Moderator/Chair:Eve MacDonald, School of History, Archaeology & Religion, Cardiff University
Paper 322-aMigrating and Legitimising Buddhism in Tibet: A Case Study of Treasure Origin Narratives, 14th and 15th Centuries
(Language: English)
Jue Liang, Department of Religious Studies University of Virginia
Index terms: Historiography - Medieval, Language and Literature - Other, Lay Piety, Religious Life
Paper 322-bArtaxerxes in Constantinople: Byzantine Historical Memory of the Achaemenid Persians under the Early Macedonian Emperors, c. 867-959
(Language: English)
Nathan Leidholm, Department of History, University of Chicago, Illinois
Index terms: Byzantine Studies, Genealogy and Prosopography, Historiography - Medieval, Learning (The Classical Inheritance)
Paper 322-cNew Sights, New Sounds: Monks on the Move in The Voyage of Saint Brendan
(Language: English)
Liam Lewis, Department of French Studies, University of Warwick
Abstract

Paper -a:
How does Buddhism domesticate a foreign culture it encounters and how is Buddhism, the foreign religion, in turn domesticated by that culture?

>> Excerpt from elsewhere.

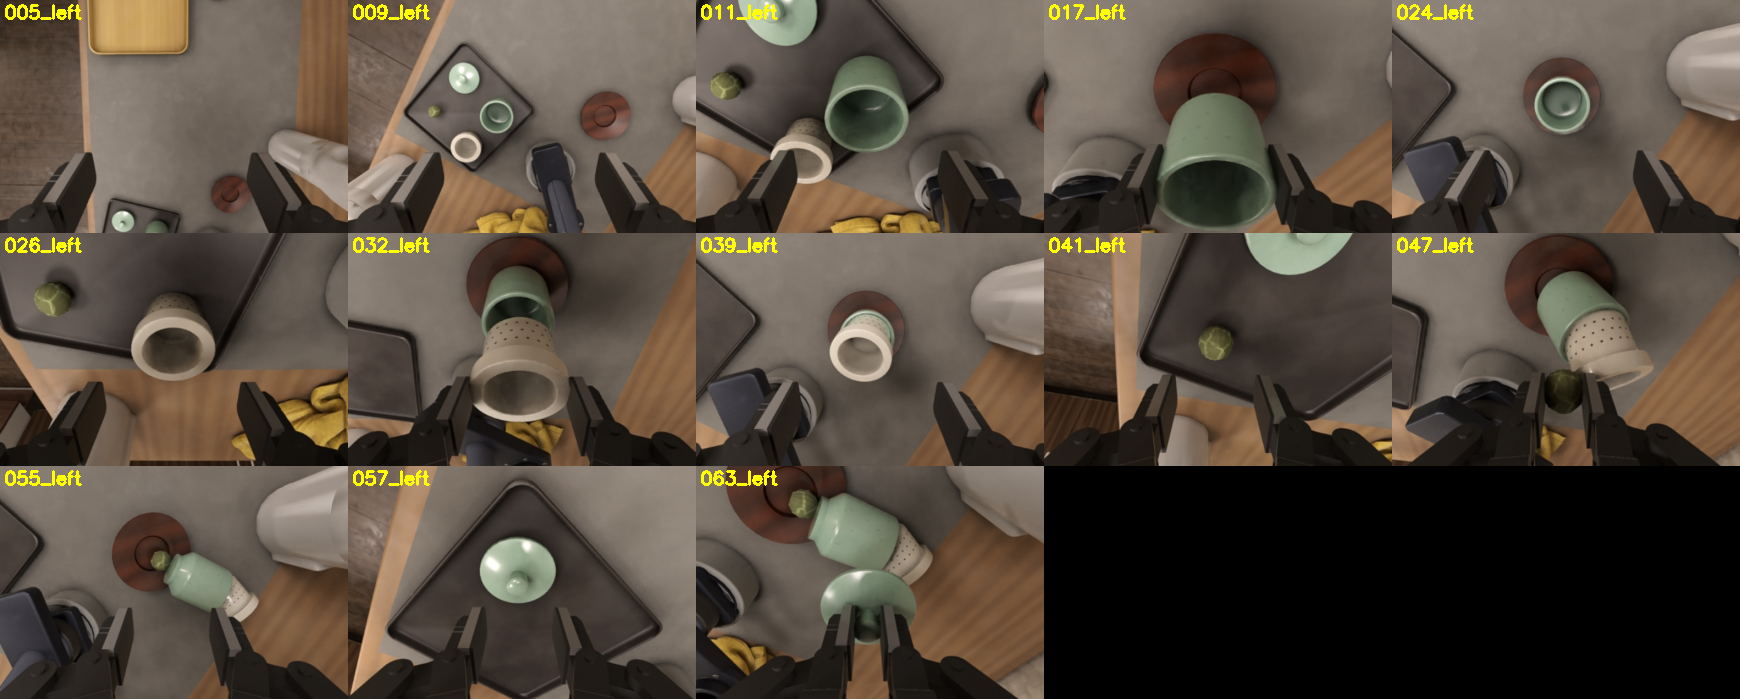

This paper examines the case of the Treasure tradition in Tibetan Buddhism in the 14th and 15th centuries. Based on a close reading of its origin narratives composed during this time, I argue that by adopting pre-existing tropes of legitimization in exoteric and esoteric Buddhism and adapting them to a distinctly Tibetan context, the Treasure tradition successfully legitimizes its lineage as one that transcends the boundaries of both time and space and carved out a cultural space for its growth.

Paper -b:
The Byzantines maintained a keen interest in and knowledge of the Achaemenid Persian past for many reasons, including biblical prophecy, antiquarianism, and the legacy of famous rulers like Cyrus the Great. This even led to its occasional appropriation in the service of imperial ideology. This paper explores the possibility that such use and interest in the Achaemenid past achieved new heights and meaning during the reign of Basil I and his successors. In part, this may have been a result of the fictional genealogy ascribed to Basil, which included supposed descent from Artaxerxes I and, thus, the Achaemenid dynasty itself.

Paper -c:
Narratives of migration are often focused on what the traveller sees. New, unusual sights and marvels fire up the imagination, but sensory experiences are also communicated through audition and sound. One such narrative, The Voyage of Saint Brendan, recounts the story of Saint Brendan the Abbot's travels across the ocean from Ireland to see Paradise and Hell. On the way these humans disturb the soundscapes through which they move: Brendan's singing raises fish from the deep, they rest on an island of angelic talking birds, and the monks' shouting scares Jasconius the whale. In this paper I trace the ways that sight and sound are combined to narrate movement and convey both physical journey and the spiritual migration of the monastic life. I argue that the sonic environments through which the monks move in the Latin and Anglo-Norman versions of this Irish hagiography reveal how intimate and affective cross-species relationships draw other creatures into the migratory narrative.